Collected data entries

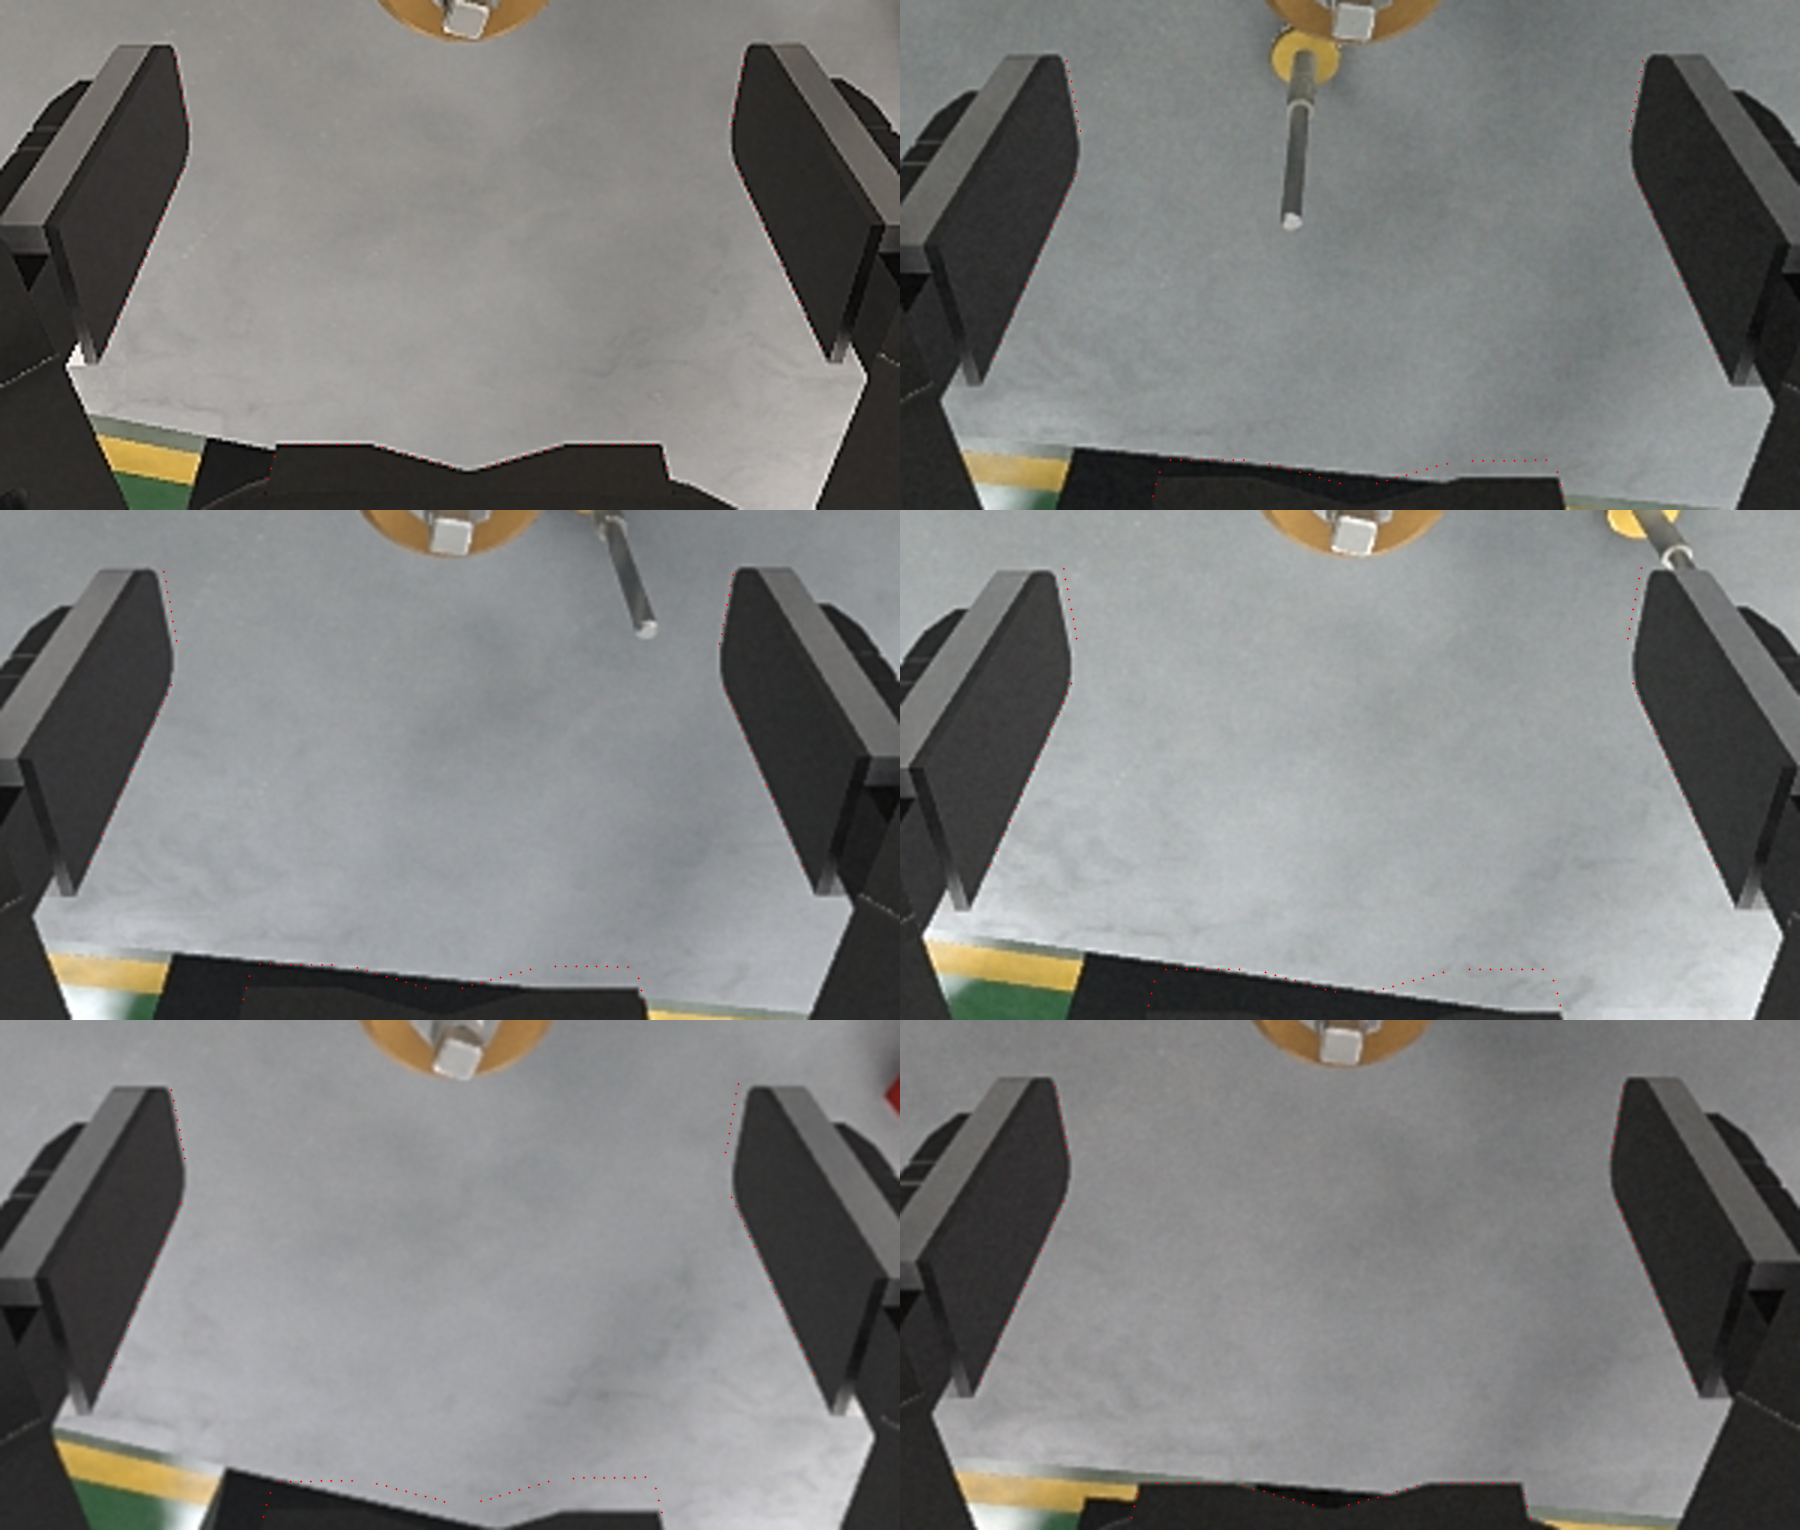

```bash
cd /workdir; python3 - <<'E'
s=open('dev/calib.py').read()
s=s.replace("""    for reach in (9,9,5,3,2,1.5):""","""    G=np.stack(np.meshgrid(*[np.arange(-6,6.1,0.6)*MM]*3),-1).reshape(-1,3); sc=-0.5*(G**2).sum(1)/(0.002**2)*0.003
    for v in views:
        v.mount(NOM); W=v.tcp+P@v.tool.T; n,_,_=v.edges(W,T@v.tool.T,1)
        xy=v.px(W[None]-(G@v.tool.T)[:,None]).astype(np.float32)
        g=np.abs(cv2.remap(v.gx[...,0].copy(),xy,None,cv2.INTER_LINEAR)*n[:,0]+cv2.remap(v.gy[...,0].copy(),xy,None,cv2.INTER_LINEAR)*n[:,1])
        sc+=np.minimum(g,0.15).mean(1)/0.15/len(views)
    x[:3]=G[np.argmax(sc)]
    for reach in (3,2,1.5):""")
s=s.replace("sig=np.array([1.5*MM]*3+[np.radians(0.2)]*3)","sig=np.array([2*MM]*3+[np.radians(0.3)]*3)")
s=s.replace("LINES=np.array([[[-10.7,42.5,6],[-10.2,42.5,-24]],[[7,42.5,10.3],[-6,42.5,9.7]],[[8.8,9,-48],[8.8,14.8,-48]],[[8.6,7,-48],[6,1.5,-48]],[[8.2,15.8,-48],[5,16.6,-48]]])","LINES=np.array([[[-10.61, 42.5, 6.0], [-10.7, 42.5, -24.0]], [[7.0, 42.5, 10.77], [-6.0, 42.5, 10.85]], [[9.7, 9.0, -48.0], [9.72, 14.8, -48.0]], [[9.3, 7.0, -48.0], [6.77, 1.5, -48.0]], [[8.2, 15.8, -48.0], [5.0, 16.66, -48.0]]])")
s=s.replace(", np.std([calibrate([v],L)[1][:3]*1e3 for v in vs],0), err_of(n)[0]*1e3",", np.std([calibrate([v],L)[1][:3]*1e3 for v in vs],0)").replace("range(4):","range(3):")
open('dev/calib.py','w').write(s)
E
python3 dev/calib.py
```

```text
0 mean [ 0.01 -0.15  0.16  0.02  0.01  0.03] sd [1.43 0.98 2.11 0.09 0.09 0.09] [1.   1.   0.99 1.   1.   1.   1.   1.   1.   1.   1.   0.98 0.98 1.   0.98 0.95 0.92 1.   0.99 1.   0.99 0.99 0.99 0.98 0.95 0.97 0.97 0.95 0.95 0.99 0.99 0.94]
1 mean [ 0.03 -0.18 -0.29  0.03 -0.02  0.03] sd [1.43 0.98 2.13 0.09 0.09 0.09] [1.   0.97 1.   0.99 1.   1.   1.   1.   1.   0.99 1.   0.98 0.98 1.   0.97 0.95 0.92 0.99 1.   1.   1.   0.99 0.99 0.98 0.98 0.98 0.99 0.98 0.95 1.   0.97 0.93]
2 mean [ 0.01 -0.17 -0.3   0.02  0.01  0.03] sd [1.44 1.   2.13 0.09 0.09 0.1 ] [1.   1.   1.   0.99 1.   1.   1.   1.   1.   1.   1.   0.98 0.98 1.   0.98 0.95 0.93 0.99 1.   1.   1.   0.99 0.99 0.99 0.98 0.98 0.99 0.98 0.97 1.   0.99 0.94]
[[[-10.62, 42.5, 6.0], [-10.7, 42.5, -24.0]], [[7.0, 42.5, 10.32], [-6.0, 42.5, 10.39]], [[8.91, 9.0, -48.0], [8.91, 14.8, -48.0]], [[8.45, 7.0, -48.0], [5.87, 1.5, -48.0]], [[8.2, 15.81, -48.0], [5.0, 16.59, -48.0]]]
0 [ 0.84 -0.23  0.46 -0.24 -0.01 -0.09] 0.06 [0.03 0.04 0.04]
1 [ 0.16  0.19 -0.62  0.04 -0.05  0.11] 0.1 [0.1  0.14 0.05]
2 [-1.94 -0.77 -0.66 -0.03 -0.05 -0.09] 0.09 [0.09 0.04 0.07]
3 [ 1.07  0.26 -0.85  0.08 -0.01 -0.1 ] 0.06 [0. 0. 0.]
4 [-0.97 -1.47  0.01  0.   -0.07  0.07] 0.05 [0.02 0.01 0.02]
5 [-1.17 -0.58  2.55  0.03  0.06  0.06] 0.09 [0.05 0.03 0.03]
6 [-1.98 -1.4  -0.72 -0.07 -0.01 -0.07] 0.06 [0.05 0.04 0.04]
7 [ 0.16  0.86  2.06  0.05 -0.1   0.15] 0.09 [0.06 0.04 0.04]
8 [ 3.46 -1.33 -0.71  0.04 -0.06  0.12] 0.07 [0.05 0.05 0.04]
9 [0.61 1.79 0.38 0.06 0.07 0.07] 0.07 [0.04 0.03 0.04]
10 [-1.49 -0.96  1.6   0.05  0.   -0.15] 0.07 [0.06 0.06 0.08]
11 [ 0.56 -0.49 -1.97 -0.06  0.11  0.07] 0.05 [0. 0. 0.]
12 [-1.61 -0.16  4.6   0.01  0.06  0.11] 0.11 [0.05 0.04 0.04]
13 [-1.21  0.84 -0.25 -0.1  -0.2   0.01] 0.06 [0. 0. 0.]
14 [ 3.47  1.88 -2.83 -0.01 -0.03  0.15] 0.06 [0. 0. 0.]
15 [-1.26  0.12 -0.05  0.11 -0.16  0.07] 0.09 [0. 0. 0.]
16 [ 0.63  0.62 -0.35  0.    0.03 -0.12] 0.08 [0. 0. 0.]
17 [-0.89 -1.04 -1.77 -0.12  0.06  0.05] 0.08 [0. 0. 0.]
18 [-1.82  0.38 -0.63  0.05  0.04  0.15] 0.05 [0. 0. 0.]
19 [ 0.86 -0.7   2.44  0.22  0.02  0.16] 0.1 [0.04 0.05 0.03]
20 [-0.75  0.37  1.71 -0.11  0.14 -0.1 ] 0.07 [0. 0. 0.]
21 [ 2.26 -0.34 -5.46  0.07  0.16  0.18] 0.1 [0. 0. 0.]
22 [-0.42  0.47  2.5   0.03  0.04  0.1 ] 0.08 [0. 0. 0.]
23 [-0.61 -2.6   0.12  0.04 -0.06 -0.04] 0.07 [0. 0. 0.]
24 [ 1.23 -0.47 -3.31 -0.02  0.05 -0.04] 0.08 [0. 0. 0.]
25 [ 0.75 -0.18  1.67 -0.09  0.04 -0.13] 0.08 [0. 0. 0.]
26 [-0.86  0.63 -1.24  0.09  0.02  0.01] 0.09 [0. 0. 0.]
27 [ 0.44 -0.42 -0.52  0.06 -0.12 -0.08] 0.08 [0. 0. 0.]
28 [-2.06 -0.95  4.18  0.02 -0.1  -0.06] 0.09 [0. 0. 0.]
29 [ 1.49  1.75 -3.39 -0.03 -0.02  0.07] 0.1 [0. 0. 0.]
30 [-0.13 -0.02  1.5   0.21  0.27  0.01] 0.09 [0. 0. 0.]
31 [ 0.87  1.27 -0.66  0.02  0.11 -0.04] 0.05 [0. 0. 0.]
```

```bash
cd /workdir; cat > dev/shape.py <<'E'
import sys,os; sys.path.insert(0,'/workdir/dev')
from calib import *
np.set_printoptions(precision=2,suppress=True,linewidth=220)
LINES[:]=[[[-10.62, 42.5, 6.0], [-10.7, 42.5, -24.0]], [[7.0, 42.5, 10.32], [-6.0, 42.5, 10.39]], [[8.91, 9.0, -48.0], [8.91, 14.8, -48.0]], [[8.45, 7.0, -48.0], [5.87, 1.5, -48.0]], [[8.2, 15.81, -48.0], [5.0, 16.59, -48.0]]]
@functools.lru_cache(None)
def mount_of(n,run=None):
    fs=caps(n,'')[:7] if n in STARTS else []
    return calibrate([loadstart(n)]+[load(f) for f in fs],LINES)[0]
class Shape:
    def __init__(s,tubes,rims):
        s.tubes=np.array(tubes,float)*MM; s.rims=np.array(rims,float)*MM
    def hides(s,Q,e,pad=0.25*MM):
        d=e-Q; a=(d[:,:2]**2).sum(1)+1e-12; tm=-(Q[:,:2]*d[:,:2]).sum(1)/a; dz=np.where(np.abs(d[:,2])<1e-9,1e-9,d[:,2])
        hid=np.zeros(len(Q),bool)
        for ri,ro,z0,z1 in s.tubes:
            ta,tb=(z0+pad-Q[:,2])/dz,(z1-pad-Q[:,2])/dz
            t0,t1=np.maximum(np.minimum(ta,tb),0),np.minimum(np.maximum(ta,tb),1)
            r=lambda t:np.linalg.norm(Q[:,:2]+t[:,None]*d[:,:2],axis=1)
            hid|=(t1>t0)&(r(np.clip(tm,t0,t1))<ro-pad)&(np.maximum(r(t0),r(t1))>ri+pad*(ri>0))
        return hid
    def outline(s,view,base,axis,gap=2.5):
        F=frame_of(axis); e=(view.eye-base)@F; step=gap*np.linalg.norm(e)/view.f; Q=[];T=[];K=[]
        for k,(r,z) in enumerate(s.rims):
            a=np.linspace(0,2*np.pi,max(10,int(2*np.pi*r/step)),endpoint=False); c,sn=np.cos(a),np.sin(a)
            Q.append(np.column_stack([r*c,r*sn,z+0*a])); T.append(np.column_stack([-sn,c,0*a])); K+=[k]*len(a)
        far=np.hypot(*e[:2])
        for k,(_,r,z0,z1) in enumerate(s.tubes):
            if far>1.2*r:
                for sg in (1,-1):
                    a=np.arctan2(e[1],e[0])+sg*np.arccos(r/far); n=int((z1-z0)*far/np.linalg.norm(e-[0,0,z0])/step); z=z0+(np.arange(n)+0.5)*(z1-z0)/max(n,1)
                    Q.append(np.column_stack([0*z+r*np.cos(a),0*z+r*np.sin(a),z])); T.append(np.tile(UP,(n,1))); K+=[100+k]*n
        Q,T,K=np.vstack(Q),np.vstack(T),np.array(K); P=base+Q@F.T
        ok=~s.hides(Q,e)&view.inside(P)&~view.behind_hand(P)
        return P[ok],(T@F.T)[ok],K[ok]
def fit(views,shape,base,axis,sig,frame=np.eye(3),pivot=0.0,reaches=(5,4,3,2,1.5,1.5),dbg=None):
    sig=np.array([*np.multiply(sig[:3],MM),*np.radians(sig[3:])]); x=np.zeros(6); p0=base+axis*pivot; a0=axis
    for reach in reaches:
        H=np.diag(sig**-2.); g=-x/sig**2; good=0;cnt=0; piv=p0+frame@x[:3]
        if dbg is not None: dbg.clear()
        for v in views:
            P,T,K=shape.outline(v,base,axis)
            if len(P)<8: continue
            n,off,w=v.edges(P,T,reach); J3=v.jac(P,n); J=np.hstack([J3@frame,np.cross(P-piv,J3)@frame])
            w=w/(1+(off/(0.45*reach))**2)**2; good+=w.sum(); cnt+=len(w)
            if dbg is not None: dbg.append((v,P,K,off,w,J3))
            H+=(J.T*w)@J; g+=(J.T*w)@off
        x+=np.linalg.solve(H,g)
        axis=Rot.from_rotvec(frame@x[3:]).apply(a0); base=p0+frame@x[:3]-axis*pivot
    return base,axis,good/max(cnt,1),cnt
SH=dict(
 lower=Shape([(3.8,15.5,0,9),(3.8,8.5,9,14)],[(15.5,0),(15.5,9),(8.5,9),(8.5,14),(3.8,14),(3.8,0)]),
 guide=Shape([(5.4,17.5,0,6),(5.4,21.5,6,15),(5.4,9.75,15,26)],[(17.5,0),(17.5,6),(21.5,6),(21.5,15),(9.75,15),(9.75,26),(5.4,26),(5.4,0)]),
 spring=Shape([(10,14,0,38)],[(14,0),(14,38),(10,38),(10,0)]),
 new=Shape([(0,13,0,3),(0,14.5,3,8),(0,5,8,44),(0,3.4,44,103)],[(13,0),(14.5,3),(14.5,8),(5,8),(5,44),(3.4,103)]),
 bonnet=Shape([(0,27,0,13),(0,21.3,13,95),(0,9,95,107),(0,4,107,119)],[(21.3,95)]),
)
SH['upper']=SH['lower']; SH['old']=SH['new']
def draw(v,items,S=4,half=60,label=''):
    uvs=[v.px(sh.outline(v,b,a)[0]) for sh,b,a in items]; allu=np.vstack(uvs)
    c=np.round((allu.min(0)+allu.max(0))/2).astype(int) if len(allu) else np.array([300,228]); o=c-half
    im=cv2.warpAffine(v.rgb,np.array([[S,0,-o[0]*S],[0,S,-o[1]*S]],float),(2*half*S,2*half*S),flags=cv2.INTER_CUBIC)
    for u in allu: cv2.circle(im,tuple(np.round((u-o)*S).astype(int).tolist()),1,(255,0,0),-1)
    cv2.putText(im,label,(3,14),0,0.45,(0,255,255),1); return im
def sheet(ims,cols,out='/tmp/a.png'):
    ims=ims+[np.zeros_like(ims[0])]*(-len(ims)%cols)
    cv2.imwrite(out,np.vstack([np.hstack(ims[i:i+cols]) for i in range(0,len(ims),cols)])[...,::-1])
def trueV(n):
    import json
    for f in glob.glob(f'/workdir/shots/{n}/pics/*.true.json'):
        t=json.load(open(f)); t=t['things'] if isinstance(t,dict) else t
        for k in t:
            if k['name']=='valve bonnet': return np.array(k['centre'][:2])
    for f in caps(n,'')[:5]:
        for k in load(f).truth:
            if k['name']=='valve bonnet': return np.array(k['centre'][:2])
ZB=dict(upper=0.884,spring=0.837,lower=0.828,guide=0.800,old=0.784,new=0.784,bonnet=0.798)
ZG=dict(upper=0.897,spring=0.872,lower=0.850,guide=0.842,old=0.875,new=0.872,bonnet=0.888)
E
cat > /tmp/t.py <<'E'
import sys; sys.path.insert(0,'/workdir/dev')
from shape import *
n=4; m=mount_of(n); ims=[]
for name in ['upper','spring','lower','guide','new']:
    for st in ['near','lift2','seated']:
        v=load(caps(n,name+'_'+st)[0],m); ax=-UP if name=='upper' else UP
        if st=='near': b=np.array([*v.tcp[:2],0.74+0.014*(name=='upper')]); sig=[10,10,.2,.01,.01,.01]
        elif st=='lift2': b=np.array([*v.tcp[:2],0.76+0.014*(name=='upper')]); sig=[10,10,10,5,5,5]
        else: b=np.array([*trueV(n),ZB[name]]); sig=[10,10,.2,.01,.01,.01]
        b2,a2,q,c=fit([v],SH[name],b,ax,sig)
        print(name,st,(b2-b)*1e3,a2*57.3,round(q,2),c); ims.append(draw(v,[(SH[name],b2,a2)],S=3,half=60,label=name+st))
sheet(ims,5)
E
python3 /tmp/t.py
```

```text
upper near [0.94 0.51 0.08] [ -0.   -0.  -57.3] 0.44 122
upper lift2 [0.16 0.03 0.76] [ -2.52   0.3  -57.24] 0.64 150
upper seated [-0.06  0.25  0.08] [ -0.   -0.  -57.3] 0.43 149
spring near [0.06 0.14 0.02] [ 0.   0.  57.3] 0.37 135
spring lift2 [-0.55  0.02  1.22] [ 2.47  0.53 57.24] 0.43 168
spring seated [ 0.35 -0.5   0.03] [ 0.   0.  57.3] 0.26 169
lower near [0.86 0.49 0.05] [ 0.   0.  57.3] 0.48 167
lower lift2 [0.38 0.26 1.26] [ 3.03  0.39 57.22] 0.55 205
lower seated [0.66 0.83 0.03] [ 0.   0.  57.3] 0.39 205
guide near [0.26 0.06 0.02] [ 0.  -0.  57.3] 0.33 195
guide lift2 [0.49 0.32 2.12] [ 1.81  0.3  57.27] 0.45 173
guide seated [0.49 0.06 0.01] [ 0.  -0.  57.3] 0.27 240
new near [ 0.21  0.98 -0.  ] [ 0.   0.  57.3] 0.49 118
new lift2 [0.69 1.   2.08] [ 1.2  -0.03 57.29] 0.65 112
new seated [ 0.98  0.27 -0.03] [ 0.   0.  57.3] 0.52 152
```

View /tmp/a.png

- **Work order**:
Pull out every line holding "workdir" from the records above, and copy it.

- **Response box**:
cd /workdir; python3 - <<'E'
cd /workdir; cat > dev/shape.py <<'E'
import sys,os; sys.path.insert(0,'/workdir/dev')
    for f in glob.glob(f'/workdir/shots/{n}/pics/*.true.json'):
import sys; sys.path.insert(0,'/workdir/dev')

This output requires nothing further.